May 3, 2004
Poem: "Metamorphosis," by May Sarton, from Collected Poems 1930-1993. © W.W. Norton and Co. Reprinted with permission.
Always it happens when we are not there--
The tree leaps up alive into the air,
Small open parasols of Chinese green
Wave on each twig. But who has ever seen
The latch sprung, the bud as it burst?
Spring always manages to get there first.
Lovers of wind, who will have been aware
Of a faint stirring in the empty air,
Look up one day through a dissolving screen
To find no star, but this multiplied green,
Shadow on shadow, singing sweet and clear.
Listen, lovers of wind, the leaves are here!
Literary and Historical Notes:
It's the birthday of Niccolo Machiavelli, born in Florence, Italy (1469). He was a prominent statesman, but in 1512 he was accused of conspiring against the government. Florence had just fallen into the hands of the Medicis, and Machiavelli was seen as a threat to their rule. He was tortured and imprisoned for three weeks, and then sent into exile. He went to live on his family farm and began writing a pamphlet to try to gain the favor of the Medici family. That pamphlet became his masterpiece, The Prince (1532), which is full of practical advice on how rulers can stay in power. Among other things, he advocated killing potential rebels, and said that it's better to be feared than to be loved.

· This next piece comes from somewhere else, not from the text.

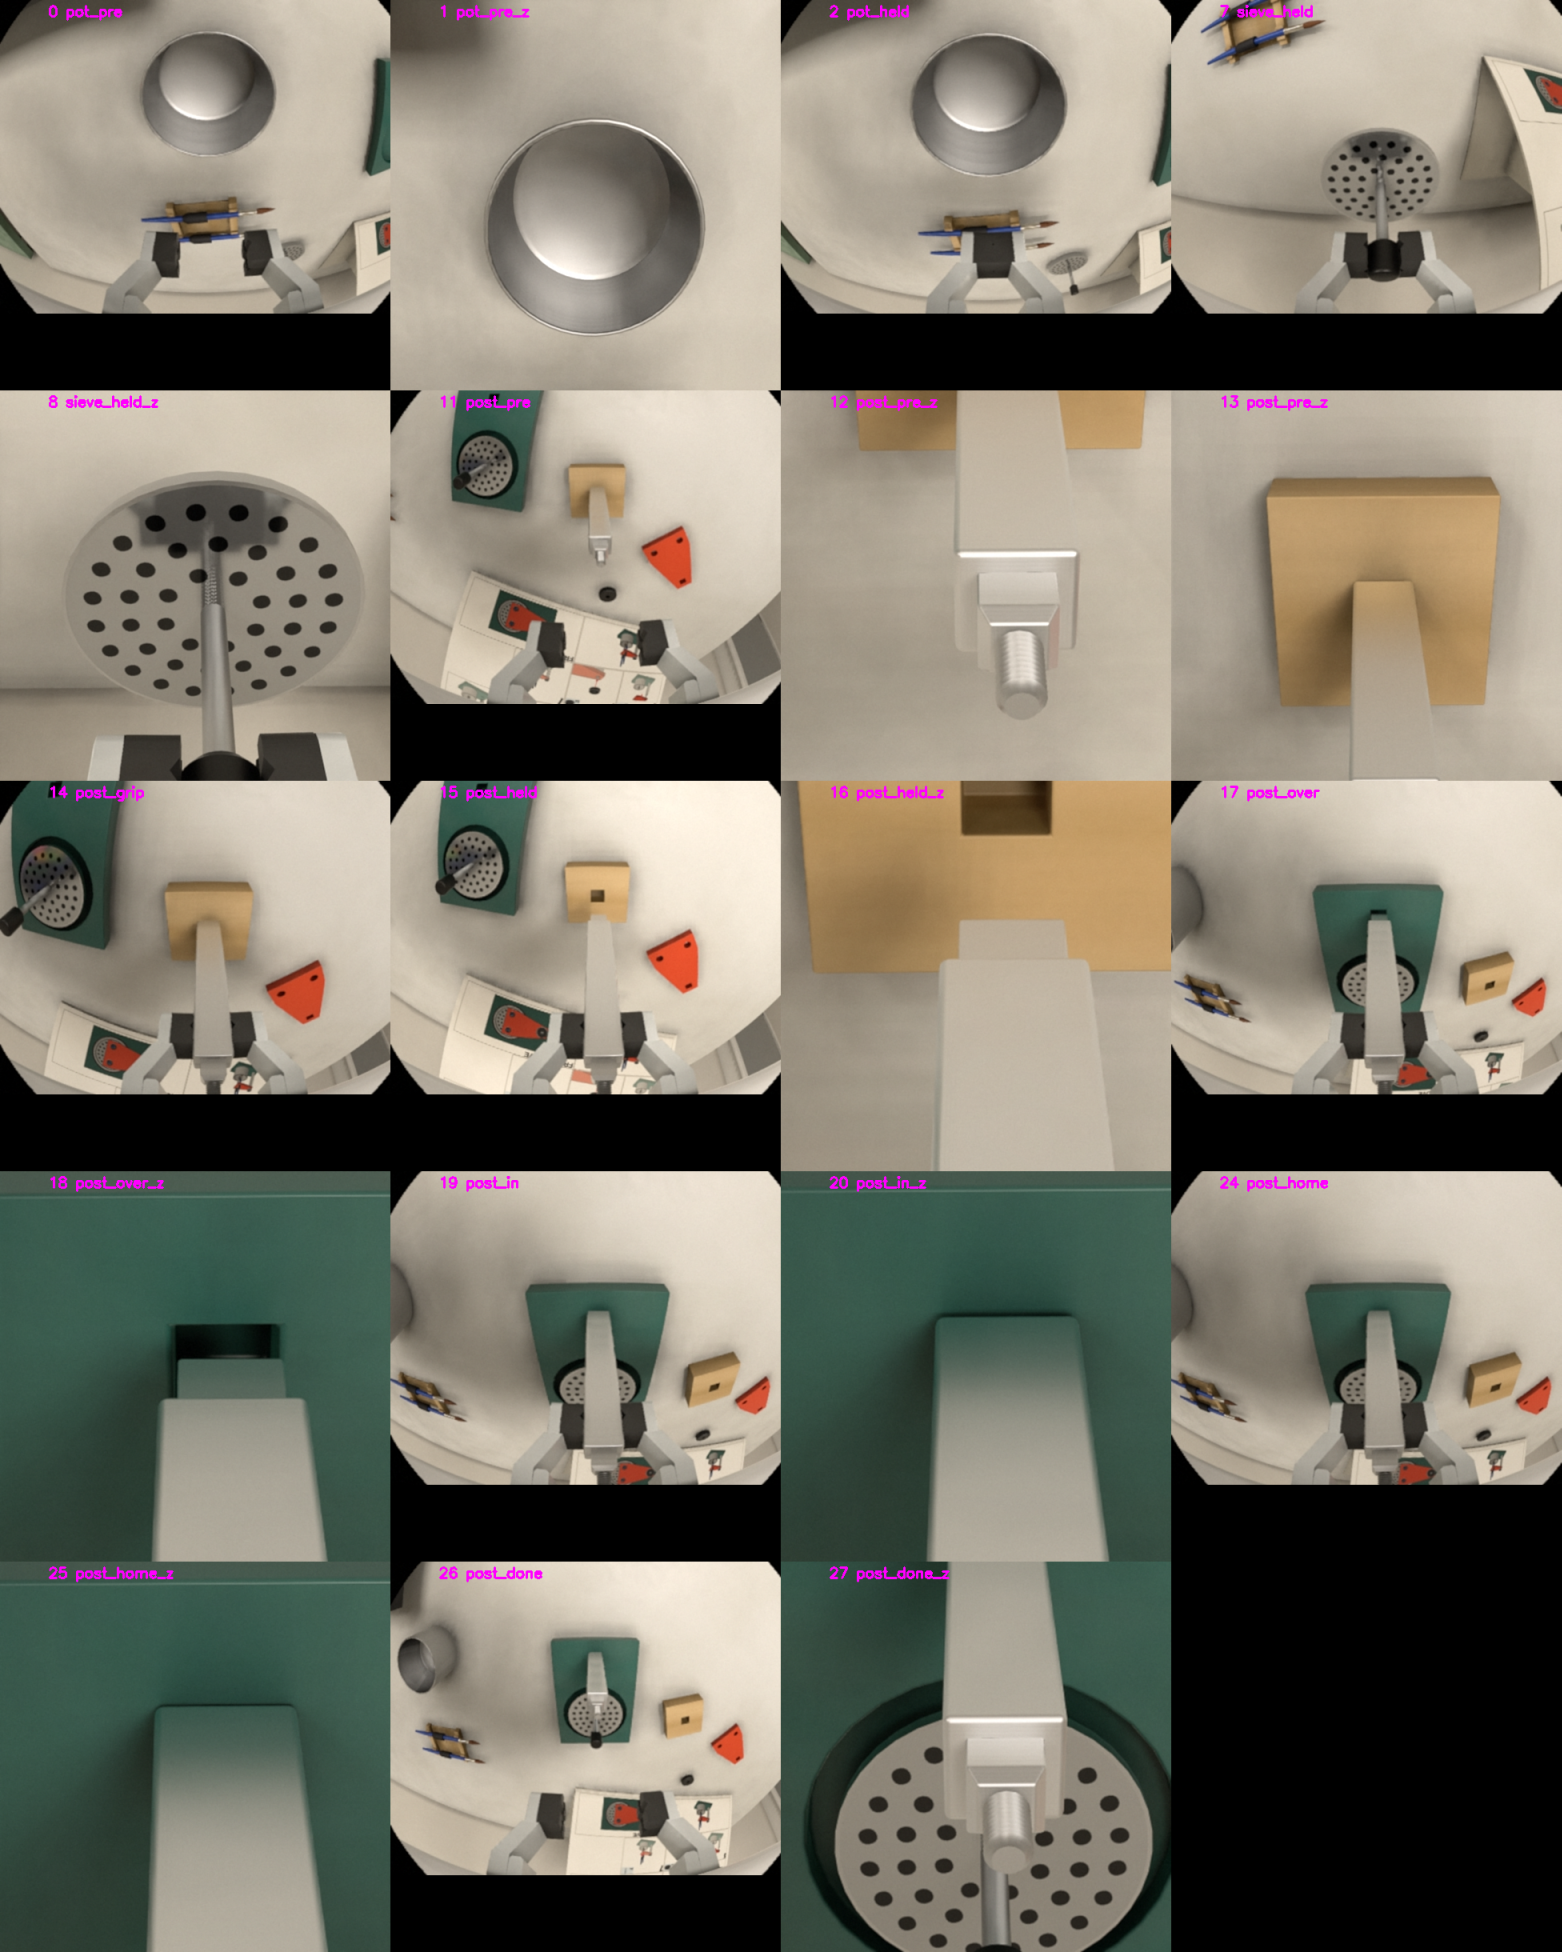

Machiavelli has never had a good reputation. Shakespeare referred to him as "Murderous Machiavel," and others in the sixteenth century called him "Old Nick," a nickname for Satan. In 1827, poet and philosopher Lord Macaulay wrote that he doubted "whether any name in literary history be so generally odious." Twentieth-century philosopher Bertrand Russell called The Prince "a handbook for gangsters." Some people say Machiavelli was a big influence on dictators like Hitler and Stalin. Today, the word "Machiavellian" has come to mean "marked by cunning, duplicity or bad faith."
Machiavelli's main point in The Prince is that the most important task for a ruler is to keep his country secure and peaceful, using whatever means possible. Sometimes, this means doing things that most people would consider immoral, but Machiavelli said that that's just part of the job.
He was cynical about human nature: he argued that it was natural for most people to be selfish, and so a great ruler has to accept that he lives in an immoral world. He wrote, "A man who might want to make a show of goodness in all things necessarily comes to ruin among so many who are not good. Because of this it is necessary for a prince, wanting to maintain himself, to learn how to be able to be not good and to use this and not use it according to necessity."
He also argued that most people value their property more than the lives of their friends and family, and so in some situations it's okay for rulers to kill their citizens, but it's almost never okay to take away their property. He wrote, "Men must be either pampered or crushed, because they can get revenge for small injuries, but not for grievous ones. So any injury a prince does a man should be of a kind where there is no fear of revenge."
Despite Machiavelli's hopes, The Prince didn't win over the Medicis. A few years later, a new republic was established in Italy, but his name had already become so associated with evil and violence that he wasn't able to get another government job for the rest of his life. He wrote two more books, and died in 1527.
It's the birthday of May Sarton, born Eleanor Marie Sarton in Wondelgem, Belgium (1912). She wrote more than fifty books in her lifetime, including novels, poetry collections, memoirs and journals. In 1929, she saw Eva Le Gallienne perform in The Cradle Song, and she fell in love with the theater. She got a scholarship to Vassar College, but instead of accepting it she went off to New York to work for Le Gallienne's Civic Repertory Theatre. She continued to write poetry while she was there, and when the theater closed in 1935 because of the Great Depression, she decided to abandon her dream of becoming an actress so she could focus on writing. Two year later, she published her first collection of poetry, Encounter in April (1937), and the following year she published her first novel, The Single Hound (1938).
It's the birthday of playwright and screenwriter William Inge, born in Independence, Kansas (1913). He wanted to be an actor from a very young age, but after he graduated from college he decided that he wasn't good enough and he became a teacher instead. He taught for over ten years; he kept a journal and occasionally wrote book and movie reviews for a newspaper, but he never considered himself a writer until he started going to plays in St. Louis in the mid-1940s. He thought he could write something better, and he decided he'd give it a shot. His first play was Farther Off From Heaven, produced in Dallas in 1947.
Three years later he had his first big hit, Come Back, Little Sheba (1950), about a cynical, alcoholic man and his wife, who fantasizes about her happy childhood and her lost beauty. Inge went on to write Picnic (1953), Although Bus Stop (1955) and The Dark at the Top of the Stairs (1957).
It's the birthday of songwriter and playwright Betty Comden, born in Brooklyn, New York (1915). She and Adolph Green had one of the longest-running collaborations in the history of Broadway. Together they wrote the lyrics for On the Town (1944), Wonderful Town (1953), Subways are for Sleeping (1961), Hallelujah, Baby (1967), and the movie Singin' in the Rain (1952).